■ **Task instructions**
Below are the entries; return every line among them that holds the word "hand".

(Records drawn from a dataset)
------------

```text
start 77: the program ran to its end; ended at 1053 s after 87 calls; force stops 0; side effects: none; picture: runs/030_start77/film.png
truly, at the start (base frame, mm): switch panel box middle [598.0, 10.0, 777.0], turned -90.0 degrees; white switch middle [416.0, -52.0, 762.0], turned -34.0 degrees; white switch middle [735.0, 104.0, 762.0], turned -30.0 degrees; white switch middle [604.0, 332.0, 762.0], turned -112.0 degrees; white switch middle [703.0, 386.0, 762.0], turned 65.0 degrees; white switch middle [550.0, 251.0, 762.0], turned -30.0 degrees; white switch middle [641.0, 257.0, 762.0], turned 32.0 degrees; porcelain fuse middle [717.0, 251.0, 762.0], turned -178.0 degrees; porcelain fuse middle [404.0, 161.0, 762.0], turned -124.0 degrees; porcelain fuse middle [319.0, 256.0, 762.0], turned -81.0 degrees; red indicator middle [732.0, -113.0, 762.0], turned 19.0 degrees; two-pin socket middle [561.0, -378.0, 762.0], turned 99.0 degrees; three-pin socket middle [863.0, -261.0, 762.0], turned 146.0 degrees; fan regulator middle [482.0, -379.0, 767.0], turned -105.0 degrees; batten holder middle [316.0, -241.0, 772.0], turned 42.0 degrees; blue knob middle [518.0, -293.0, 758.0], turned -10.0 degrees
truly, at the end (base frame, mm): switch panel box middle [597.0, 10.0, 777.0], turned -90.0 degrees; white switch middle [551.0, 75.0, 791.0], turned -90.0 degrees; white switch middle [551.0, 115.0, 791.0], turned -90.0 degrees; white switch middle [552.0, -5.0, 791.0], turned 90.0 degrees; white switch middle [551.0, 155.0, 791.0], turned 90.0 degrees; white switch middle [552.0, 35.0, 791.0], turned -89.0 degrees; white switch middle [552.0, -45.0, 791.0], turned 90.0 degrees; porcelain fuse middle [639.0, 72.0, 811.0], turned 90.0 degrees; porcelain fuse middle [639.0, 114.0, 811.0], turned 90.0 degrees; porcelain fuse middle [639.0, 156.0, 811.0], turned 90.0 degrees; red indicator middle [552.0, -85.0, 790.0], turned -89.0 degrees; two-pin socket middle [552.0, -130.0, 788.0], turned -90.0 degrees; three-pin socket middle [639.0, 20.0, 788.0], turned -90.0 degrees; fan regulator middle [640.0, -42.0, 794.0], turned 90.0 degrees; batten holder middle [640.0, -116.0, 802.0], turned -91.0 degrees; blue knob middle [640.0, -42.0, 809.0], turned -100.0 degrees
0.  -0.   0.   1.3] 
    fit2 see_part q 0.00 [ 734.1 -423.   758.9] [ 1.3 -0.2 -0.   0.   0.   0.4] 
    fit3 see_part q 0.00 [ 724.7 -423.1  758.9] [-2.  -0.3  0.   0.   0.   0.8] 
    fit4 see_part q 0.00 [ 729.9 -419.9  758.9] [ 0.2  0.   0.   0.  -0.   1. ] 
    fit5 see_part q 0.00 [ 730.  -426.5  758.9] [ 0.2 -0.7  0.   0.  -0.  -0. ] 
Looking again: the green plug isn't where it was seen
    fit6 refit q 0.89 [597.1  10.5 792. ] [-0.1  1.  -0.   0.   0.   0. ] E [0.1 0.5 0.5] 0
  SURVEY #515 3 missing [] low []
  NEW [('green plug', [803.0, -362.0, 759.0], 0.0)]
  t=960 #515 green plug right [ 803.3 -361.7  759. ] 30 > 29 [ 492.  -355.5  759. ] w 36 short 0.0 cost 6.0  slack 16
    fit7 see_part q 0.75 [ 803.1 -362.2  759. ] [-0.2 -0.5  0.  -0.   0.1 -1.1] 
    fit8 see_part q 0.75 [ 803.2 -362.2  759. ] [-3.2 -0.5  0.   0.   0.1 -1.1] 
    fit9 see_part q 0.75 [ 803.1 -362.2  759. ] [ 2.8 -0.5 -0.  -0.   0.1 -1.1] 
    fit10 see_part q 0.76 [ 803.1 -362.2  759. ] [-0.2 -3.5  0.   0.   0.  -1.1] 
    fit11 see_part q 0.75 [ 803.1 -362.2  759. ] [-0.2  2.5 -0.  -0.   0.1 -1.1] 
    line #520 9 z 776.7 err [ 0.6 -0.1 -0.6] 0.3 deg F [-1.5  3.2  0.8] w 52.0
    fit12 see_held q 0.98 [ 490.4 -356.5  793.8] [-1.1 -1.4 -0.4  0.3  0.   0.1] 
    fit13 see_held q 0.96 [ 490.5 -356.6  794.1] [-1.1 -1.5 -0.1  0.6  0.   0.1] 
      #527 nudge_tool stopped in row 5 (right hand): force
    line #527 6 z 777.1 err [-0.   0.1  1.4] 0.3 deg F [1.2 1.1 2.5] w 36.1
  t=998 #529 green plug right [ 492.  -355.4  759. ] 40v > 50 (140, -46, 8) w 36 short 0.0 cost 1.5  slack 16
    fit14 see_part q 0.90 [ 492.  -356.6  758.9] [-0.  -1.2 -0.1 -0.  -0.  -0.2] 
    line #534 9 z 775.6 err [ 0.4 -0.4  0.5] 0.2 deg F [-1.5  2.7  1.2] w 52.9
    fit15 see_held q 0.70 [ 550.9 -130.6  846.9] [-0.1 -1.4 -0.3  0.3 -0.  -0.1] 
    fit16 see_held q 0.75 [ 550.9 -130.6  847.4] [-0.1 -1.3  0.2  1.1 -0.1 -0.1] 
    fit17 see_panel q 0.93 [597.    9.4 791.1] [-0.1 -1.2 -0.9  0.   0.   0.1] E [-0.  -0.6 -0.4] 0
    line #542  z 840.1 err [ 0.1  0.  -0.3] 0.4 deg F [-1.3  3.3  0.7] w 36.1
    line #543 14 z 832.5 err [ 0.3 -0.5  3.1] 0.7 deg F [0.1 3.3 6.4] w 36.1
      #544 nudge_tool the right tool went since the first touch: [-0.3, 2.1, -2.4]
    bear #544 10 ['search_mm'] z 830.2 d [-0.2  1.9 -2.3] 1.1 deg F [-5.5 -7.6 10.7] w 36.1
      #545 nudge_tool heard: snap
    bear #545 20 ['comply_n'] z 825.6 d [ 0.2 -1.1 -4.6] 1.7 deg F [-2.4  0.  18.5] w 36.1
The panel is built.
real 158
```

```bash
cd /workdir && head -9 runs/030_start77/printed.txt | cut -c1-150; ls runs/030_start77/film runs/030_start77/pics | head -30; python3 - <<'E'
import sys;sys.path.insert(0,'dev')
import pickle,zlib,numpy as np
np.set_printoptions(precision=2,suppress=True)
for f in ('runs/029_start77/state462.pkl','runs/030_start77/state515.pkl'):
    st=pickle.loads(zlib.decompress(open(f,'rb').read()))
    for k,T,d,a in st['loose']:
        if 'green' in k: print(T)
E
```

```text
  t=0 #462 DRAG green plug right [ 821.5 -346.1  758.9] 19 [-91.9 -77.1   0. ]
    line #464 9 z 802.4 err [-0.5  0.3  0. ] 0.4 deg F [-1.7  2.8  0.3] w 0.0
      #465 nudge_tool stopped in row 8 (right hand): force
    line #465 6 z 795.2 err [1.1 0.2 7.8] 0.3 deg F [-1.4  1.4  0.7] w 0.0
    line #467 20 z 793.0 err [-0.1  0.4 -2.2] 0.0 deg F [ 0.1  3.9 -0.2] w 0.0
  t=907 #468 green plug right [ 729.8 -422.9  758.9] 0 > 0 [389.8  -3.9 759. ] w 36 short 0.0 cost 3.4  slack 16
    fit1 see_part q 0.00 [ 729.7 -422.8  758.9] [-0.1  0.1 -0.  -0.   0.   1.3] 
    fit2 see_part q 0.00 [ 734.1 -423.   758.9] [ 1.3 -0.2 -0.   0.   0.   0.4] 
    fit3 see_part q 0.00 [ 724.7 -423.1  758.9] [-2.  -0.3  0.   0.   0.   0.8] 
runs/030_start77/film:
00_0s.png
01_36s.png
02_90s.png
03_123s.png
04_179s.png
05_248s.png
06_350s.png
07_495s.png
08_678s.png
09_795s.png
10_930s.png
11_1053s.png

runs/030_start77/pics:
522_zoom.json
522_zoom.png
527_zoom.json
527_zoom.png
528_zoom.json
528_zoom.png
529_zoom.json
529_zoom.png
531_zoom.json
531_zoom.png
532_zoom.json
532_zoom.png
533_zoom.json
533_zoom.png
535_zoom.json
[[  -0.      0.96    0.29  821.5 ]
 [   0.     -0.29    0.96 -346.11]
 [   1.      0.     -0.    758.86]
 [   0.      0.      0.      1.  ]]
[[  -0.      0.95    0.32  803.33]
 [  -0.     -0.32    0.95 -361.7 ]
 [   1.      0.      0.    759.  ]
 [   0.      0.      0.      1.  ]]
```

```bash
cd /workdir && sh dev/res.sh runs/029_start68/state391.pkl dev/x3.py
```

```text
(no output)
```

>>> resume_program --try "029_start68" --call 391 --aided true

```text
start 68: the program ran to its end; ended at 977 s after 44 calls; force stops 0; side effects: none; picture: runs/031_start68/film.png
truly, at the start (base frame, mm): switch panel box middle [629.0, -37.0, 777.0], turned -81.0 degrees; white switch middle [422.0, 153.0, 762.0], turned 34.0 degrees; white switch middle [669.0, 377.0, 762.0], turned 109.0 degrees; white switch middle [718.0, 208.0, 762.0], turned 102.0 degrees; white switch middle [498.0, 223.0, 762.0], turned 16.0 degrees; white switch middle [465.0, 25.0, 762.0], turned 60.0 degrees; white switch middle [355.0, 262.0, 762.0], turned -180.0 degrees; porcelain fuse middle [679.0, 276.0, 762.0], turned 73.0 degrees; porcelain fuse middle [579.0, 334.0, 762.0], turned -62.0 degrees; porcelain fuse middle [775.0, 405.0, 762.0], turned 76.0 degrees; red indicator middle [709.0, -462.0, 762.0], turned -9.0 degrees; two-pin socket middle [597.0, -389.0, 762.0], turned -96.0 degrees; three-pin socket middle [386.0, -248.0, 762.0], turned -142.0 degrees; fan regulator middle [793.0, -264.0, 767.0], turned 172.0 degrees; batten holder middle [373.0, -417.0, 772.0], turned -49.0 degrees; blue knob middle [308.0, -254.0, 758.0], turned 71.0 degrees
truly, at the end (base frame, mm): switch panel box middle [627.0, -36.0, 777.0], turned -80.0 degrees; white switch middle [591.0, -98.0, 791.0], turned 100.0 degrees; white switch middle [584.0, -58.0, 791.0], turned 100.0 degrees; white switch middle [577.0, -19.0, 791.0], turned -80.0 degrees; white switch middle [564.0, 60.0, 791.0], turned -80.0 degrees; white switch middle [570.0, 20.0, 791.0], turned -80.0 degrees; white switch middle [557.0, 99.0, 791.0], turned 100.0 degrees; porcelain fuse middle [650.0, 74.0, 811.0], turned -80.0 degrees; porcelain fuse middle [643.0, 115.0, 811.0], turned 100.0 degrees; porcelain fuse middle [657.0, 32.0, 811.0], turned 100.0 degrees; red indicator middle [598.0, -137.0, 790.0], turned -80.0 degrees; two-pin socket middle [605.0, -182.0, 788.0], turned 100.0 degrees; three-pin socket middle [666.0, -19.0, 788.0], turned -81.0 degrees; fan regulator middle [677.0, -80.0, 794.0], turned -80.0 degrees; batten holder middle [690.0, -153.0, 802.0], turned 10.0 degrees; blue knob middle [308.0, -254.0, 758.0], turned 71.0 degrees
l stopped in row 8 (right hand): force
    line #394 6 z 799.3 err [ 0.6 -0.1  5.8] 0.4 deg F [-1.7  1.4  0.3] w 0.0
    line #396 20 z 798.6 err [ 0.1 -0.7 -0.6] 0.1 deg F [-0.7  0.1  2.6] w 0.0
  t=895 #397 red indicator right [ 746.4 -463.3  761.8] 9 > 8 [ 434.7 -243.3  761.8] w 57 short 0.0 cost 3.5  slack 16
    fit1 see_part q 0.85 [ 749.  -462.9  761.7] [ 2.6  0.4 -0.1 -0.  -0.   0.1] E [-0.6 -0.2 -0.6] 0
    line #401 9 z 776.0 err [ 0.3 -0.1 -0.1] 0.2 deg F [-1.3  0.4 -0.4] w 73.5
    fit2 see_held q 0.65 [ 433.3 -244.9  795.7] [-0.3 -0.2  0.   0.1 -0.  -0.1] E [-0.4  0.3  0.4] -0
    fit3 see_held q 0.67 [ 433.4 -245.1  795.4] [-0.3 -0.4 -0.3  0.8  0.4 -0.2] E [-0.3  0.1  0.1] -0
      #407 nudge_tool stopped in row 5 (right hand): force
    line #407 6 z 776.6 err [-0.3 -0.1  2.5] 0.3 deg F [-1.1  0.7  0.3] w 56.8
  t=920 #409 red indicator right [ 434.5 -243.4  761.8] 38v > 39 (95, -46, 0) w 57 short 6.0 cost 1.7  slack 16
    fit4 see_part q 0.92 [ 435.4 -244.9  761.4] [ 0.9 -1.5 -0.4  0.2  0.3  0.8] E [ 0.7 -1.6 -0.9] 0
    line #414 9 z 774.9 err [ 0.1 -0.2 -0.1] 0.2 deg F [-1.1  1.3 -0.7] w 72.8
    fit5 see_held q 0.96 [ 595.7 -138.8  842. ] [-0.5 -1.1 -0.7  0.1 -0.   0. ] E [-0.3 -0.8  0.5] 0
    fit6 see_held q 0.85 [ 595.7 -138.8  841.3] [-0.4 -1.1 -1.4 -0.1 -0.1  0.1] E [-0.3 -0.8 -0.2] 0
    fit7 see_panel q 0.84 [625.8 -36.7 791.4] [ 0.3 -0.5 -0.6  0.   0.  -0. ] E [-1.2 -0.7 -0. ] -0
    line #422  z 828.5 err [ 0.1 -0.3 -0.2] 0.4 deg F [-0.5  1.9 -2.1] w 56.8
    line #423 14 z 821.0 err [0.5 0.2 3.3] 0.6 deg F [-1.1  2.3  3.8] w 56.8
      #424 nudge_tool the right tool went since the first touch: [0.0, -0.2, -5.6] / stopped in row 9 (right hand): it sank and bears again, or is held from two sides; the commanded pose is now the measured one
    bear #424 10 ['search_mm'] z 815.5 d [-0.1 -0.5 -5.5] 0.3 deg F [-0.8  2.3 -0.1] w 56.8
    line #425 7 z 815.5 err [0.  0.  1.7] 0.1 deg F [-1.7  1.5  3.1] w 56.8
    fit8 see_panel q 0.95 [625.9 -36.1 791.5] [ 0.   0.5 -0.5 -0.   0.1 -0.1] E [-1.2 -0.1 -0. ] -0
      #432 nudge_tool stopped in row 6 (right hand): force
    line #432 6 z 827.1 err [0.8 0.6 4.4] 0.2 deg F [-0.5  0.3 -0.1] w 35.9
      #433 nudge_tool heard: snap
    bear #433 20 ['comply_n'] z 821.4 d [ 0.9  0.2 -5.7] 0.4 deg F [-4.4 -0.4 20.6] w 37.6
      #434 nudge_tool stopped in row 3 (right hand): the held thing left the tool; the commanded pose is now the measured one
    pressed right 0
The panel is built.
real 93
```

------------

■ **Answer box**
      #527 nudge_tool stopped in row 5 (right hand): force
      #465 nudge_tool stopped in row 8 (right hand): force
l stopped in row 8 (right hand): force
      #407 nudge_tool stopped in row 5 (right hand): force
      #424 nudge_tool the right tool went since the first touch: [0.0, -0.2, -5.6] / stopped in row 9 (right hand): it sank and bears again, or is held from two sides; the commanded pose is now the measured one
      #432 nudge_tool stopped in row 6 (right hand): force
      #434 nudge_tool stopped in row 3 (right hand): the held thing left the tool; the commanded pose is now the measured one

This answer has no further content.